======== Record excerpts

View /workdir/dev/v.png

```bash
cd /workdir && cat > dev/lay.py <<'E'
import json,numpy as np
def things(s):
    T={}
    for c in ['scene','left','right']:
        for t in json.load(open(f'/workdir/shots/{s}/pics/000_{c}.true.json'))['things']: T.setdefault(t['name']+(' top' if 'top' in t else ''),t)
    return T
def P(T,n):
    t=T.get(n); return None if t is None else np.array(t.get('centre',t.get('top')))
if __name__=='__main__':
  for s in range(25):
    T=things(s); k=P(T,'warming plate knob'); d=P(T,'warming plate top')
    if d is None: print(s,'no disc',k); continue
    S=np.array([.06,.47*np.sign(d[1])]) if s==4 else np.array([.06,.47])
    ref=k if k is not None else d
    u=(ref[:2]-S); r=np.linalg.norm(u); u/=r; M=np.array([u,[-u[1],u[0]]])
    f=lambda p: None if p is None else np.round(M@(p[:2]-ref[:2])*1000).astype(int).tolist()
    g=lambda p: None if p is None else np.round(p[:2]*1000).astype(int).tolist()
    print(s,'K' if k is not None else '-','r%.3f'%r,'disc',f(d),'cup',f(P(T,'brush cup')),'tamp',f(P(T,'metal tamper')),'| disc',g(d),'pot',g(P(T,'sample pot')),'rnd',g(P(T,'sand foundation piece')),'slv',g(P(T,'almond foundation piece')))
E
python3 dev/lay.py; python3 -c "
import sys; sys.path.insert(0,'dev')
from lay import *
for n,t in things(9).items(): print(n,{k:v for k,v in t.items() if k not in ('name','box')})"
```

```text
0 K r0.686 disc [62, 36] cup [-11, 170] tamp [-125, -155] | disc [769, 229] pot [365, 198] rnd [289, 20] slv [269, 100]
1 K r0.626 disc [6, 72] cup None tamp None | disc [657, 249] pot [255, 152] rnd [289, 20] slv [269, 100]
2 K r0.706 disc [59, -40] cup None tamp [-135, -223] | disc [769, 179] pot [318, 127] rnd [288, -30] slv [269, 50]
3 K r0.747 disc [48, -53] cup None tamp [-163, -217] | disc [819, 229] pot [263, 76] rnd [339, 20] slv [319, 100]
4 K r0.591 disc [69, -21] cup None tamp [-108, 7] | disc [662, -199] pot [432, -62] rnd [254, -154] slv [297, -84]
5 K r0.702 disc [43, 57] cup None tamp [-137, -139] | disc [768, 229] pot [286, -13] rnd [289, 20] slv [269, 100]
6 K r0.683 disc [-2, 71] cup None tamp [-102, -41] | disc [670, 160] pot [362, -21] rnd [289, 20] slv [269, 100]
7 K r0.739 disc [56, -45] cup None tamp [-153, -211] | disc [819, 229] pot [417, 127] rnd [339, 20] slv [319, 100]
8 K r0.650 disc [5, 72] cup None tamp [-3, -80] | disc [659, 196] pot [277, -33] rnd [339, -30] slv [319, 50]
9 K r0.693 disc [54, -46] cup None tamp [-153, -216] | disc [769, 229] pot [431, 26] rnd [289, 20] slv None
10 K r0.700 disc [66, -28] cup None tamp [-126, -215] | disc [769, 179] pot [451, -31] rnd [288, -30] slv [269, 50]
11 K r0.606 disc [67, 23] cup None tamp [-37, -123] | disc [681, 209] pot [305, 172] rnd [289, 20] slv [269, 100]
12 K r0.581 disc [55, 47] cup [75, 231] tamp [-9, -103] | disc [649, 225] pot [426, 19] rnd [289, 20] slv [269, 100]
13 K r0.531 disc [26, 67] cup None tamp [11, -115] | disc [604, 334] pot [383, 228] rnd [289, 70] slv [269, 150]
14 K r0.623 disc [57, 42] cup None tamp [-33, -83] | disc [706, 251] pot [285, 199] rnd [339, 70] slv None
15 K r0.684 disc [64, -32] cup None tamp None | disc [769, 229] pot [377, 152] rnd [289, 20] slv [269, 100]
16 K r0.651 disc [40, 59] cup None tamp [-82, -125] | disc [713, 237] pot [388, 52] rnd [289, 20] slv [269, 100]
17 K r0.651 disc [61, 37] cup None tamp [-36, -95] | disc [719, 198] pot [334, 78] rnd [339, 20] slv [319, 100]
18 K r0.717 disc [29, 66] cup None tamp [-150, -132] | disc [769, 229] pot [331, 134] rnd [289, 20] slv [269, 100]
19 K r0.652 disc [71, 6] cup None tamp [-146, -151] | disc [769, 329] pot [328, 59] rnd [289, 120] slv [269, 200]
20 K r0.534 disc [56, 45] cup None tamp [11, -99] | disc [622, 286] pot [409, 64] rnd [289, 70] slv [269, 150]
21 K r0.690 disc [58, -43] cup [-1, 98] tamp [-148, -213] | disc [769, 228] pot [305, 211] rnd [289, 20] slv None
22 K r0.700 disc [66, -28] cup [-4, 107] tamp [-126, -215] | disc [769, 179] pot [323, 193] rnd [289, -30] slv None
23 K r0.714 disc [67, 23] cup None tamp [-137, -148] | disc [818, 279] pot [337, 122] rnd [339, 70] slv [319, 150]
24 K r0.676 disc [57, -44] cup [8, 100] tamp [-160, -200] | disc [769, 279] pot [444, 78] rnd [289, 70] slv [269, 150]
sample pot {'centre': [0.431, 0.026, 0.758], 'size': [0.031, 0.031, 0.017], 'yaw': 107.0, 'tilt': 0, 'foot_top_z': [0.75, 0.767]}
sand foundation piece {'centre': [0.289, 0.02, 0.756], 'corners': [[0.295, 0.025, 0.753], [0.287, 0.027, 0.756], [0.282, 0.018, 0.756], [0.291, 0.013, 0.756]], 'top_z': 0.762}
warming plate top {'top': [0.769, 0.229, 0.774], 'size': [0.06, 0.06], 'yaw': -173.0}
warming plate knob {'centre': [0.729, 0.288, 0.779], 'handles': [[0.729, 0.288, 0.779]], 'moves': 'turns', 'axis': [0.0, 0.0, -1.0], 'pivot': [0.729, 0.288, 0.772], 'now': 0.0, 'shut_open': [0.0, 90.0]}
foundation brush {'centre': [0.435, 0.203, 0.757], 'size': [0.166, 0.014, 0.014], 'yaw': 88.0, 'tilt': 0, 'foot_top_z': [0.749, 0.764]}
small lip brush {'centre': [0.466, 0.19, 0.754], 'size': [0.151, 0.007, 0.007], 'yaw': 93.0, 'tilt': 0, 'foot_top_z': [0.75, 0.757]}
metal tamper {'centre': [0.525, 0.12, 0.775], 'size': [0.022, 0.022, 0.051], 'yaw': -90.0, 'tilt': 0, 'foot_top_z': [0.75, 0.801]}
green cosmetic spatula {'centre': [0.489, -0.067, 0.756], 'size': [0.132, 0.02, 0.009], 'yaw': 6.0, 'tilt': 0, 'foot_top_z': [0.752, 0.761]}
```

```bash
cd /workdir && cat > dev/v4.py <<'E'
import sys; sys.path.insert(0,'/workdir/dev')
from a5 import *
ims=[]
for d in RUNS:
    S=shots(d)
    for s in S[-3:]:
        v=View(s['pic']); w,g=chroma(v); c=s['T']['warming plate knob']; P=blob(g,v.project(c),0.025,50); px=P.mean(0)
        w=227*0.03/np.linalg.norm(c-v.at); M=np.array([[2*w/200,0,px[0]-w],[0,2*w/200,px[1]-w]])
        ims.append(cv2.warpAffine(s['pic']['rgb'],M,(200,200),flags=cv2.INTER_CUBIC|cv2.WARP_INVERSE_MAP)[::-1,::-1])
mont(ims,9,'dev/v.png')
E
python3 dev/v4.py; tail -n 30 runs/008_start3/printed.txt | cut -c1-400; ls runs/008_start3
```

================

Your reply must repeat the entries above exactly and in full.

View /workdir/dev/v.png

```bash
cd /workdir && cat > dev/lay.py <<'E'
import json,numpy as np
def things(s):
    T={}
    for c in ['scene','left','right']:
        for t in json.load(open(f'/workdir/shots/{s}/pics/000_{c}.true.json'))['things']: T.setdefault(t['name']+(' top' if 'top' in t else ''),t)
    return T
def P(T,n):
    t=T.get(n); return None if t is None else np.array(t.get('centre',t.get('top')))
if __name__=='__main__':
  for s in range(25):
    T=things(s); k=P(T,'warming plate knob'); d=P(T,'warming plate top')
    if d is None: print(s,'no disc',k); continue
    S=np.array([.06,.47*np.sign(d[1])]) if s==4 else np.array([.06,.47])
    ref=k if k is not None else d
    u=(ref[:2]-S); r=np.linalg.norm(u); u/=r; M=np.array([u,[-u[1],u[0]]])
    f=lambda p: None if p is None else np.round(M@(p[:2]-ref[:2])*1000).astype(int).tolist()
    g=lambda p: None if p is None else np.round(p[:2]*1000).astype(int).tolist()
    print(s,'K' if k is not None else '-','r%.3f'%r,'disc',f(d),'cup',f(P(T,'brush cup')),'tamp',f(P(T,'metal tamper')),'| disc',g(d),'pot',g(P(T,'sample pot')),'rnd',g(P(T,'sand foundation piece')),'slv',g(P(T,'almond foundation piece')))
E
python3 dev/lay.py; python3 -c "
import sys; sys.path.insert(0,'dev')
from lay import *
for n,t in things(9).items(): print(n,{k:v for k,v in t.items() if k not in ('name','box')})"
```

```text
0 K r0.686 disc [62, 36] cup [-11, 170] tamp [-125, -155] | disc [769, 229] pot [365, 198] rnd [289, 20] slv [269, 100]
1 K r0.626 disc [6, 72] cup None tamp None | disc [657, 249] pot [255, 152] rnd [289, 20] slv [269, 100]
2 K r0.706 disc [59, -40] cup None tamp [-135, -223] | disc [769, 179] pot [318, 127] rnd [288, -30] slv [269, 50]
3 K r0.747 disc [48, -53] cup None tamp [-163, -217] | disc [819, 229] pot [263, 76] rnd [339, 20] slv [319, 100]
4 K r0.591 disc [69, -21] cup None tamp [-108, 7] | disc [662, -199] pot [432, -62] rnd [254, -154] slv [297, -84]
5 K r0.702 disc [43, 57] cup None tamp [-137, -139] | disc [768, 229] pot [286, -13] rnd [289, 20] slv [269, 100]
6 K r0.683 disc [-2, 71] cup None tamp [-102, -41] | disc [670, 160] pot [362, -21] rnd [289, 20] slv [269, 100]
7 K r0.739 disc [56, -45] cup None tamp [-153, -211] | disc [819, 229] pot [417, 127] rnd [339, 20] slv [319, 100]
8 K r0.650 disc [5, 72] cup None tamp [-3, -80] | disc [659, 196] pot [277, -33] rnd [339, -30] slv [319, 50]
9 K r0.693 disc [54, -46] cup None tamp [-153, -216] | disc [769, 229] pot [431, 26] rnd [289, 20] slv None
10 K r0.700 disc [66, -28] cup None tamp [-126, -215] | disc [769, 179] pot [451, -31] rnd [288, -30] slv [269, 50]
11 K r0.606 disc [67, 23] cup None tamp [-37, -123] | disc [681, 209] pot [305, 172] rnd [289, 20] slv [269, 100]
12 K r0.581 disc [55, 47] cup [75, 231] tamp [-9, -103] | disc [649, 225] pot [426, 19] rnd [289, 20] slv [269, 100]
13 K r0.531 disc [26, 67] cup None tamp [11, -115] | disc [604, 334] pot [383, 228] rnd [289, 70] slv [269, 150]
14 K r0.623 disc [57, 42] cup None tamp [-33, -83] | disc [706, 251] pot [285, 199] rnd [339, 70] slv None
15 K r0.684 disc [64, -32] cup None tamp None | disc [769, 229] pot [377, 152] rnd [289, 20] slv [269, 100]
16 K r0.651 disc [40, 59] cup None tamp [-82, -125] | disc [713, 237] pot [388, 52] rnd [289, 20] slv [269, 100]
17 K r0.651 disc [61, 37] cup None tamp [-36, -95] | disc [719, 198] pot [334, 78] rnd [339, 20] slv [319, 100]
18 K r0.717 disc [29, 66] cup None tamp [-150, -132] | disc [769, 229] pot [331, 134] rnd [289, 20] slv [269, 100]
19 K r0.652 disc [71, 6] cup None tamp [-146, -151] | disc [769, 329] pot [328, 59] rnd [289, 120] slv [269, 200]
20 K r0.534 disc [56, 45] cup None tamp [11, -99] | disc [622, 286] pot [409, 64] rnd [289, 70] slv [269, 150]
21 K r0.690 disc [58, -43] cup [-1, 98] tamp [-148, -213] | disc [769, 228] pot [305, 211] rnd [289, 20] slv None
22 K r0.700 disc [66, -28] cup [-4, 107] tamp [-126, -215] | disc [769, 179] pot [323, 193] rnd [289, -30] slv None
23 K r0.714 disc [67, 23] cup None tamp [-137, -148] | disc [818, 279] pot [337, 122] rnd [339, 70] slv [319, 150]
24 K r0.676 disc [57, -44] cup [8, 100] tamp [-160, -200] | disc [769, 279] pot [444, 78] rnd [289, 70] slv [269, 150]
sample pot {'centre': [0.431, 0.026, 0.758], 'size': [0.031, 0.031, 0.017], 'yaw': 107.0, 'tilt': 0, 'foot_top_z': [0.75, 0.767]}
sand foundation piece {'centre': [0.289, 0.02, 0.756], 'corners': [[0.295, 0.025, 0.753], [0.287, 0.027, 0.756], [0.282, 0.018, 0.756], [0.291, 0.013, 0.756]], 'top_z': 0.762}
warming plate top {'top': [0.769, 0.229, 0.774], 'size': [0.06, 0.06], 'yaw': -173.0}
warming plate knob {'centre': [0.729, 0.288, 0.779], 'handles': [[0.729, 0.288, 0.779]], 'moves': 'turns', 'axis': [0.0, 0.0, -1.0], 'pivot': [0.729, 0.288, 0.772], 'now': 0.0, 'shut_open': [0.0, 90.0]}
foundation brush {'centre': [0.435, 0.203, 0.757], 'size': [0.166, 0.014, 0.014], 'yaw': 88.0, 'tilt': 0, 'foot_top_z': [0.749, 0.764]}
small lip brush {'centre': [0.466, 0.19, 0.754], 'size': [0.151, 0.007, 0.007], 'yaw': 93.0, 'tilt': 0, 'foot_top_z': [0.75, 0.757]}
metal tamper {'centre': [0.525, 0.12, 0.775], 'size': [0.022, 0.022, 0.051], 'yaw': -90.0, 'tilt': 0, 'foot_top_z': [0.75, 0.801]}
green cosmetic spatula {'centre': [0.489, -0.067, 0.756], 'size': [0.132, 0.02, 0.009], 'yaw': 6.0, 'tilt': 0, 'foot_top_z': [0.752, 0.761]}
```

```bash
cd /workdir && cat > dev/v4.py <<'E'
import sys; sys.path.insert(0,'/workdir/dev')
from a5 import *
ims=[]
for d in RUNS:
    S=shots(d)
    for s in S[-3:]:
        v=View(s['pic']); w,g=chroma(v); c=s['T']['warming plate knob']; P=blob(g,v.project(c),0.025,50); px=P.mean(0)
        w=227*0.03/np.linalg.norm(c-v.at); M=np.array([[2*w/200,0,px[0]-w],[0,2*w/200,px[1]-w]])
        ims.append(cv2.warpAffine(s['pic']['rgb'],M,(200,200),flags=cv2.INTER_CUBIC|cv2.WARP_INVERSE_MAP)[::-1,::-1])
mont(ims,9,'dev/v.png')
E
python3 dev/v4.py; tail -n 30 runs/008_start3/printed.txt | cut -c1-400; ls runs/008_start3
```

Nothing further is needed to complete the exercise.